Okaro White and Aaron Thomas scored 15 each for Florida State (12-5, 3-2). The Seminoles arrived second in the ACC defensively, allowing teams to make just 36.3 percent of their field goal attempts, but the Cavaliers shot better than 55 percent in the first half in bolting to 45-26 lead by halftime. The attempted six 3-pointers in the half, and made five.
The Seminoles trailed by as many as 21 in the second half, and got no closer than 12, including in the final minute when Virginia’s Justin Anderson was assessed a technical foul for hanging on the rim after a dunk. During some brief confusion on the court, words were exchanged, and the Cavaliers’ Darion Atkins and Teven Jones were ejected for leaving the bench.
After the game, as the teams lined up to shake hands, words were exchanged again and the teams came together again, but coaches seemed to control the situation and the teams went to their locker rooms without incident.
“I think when you beat a team twice, there’s going to be anger that results and there’s going to be frustration just like with anybody,” Brogdon said, dismissing the incident as meaningless. “I think that’s what happened.”
Bennett said it is his understanding that Jones and Atkins will not be penalized further.
Virginia used the same blueprint in the rematch as it had in Tallahassee, but this time had the benefit of having Harris in the lineup.
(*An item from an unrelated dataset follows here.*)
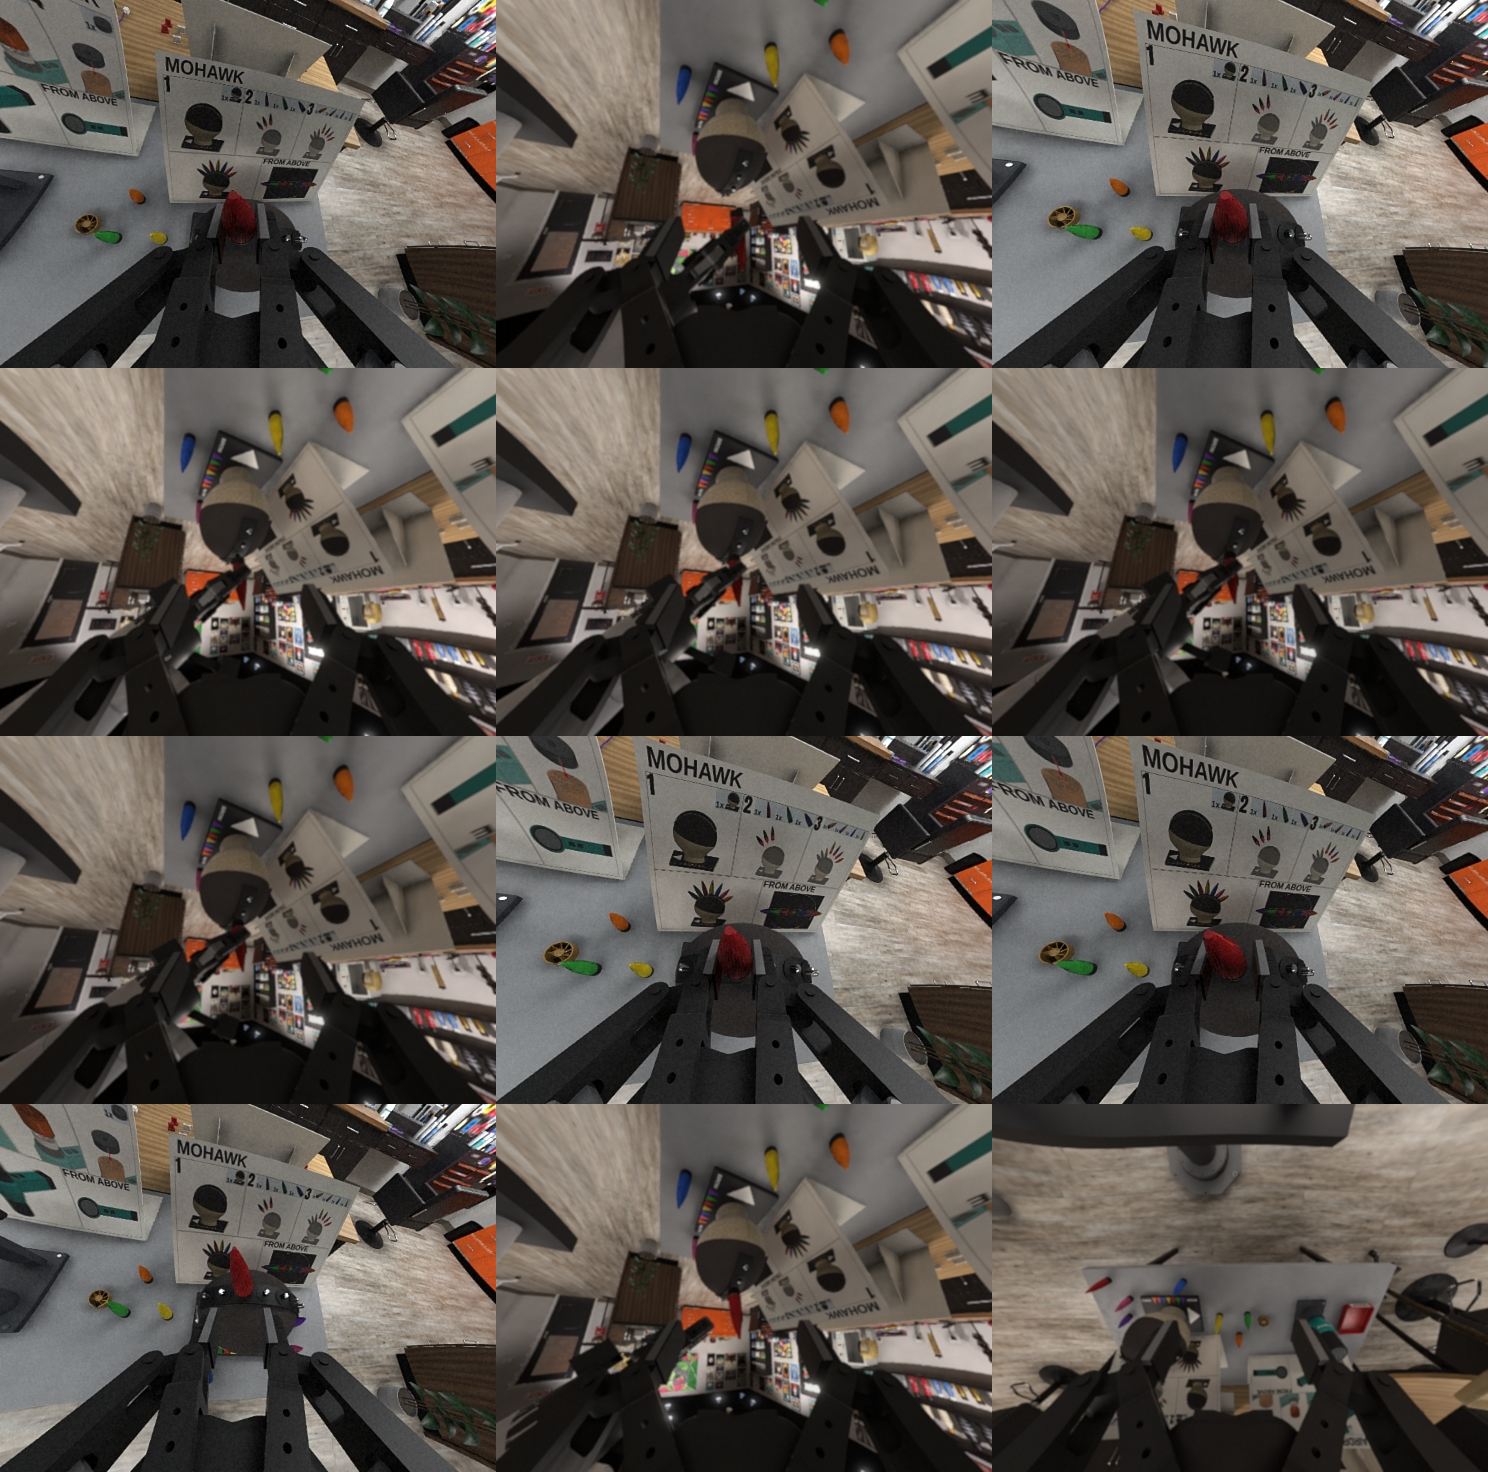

In Florida, Harris sustained a concussion after just two minutes on the court and watched the rest of the game.
This time, he had 10 points by halftime and finished the game 6-for-8 with four 3-pointers in five attempts.
After an opening 3-pointer by Devon Bookert for the Seminoles, Virginia scored 22 of the next 27 points. Brogdon had eight and the Seminoles turned the ball over at least three times and went more than six minutes between their first field goal and second.
The Seminoles also turned the ball over 18 times, leading to 26 points for the Cavaliers.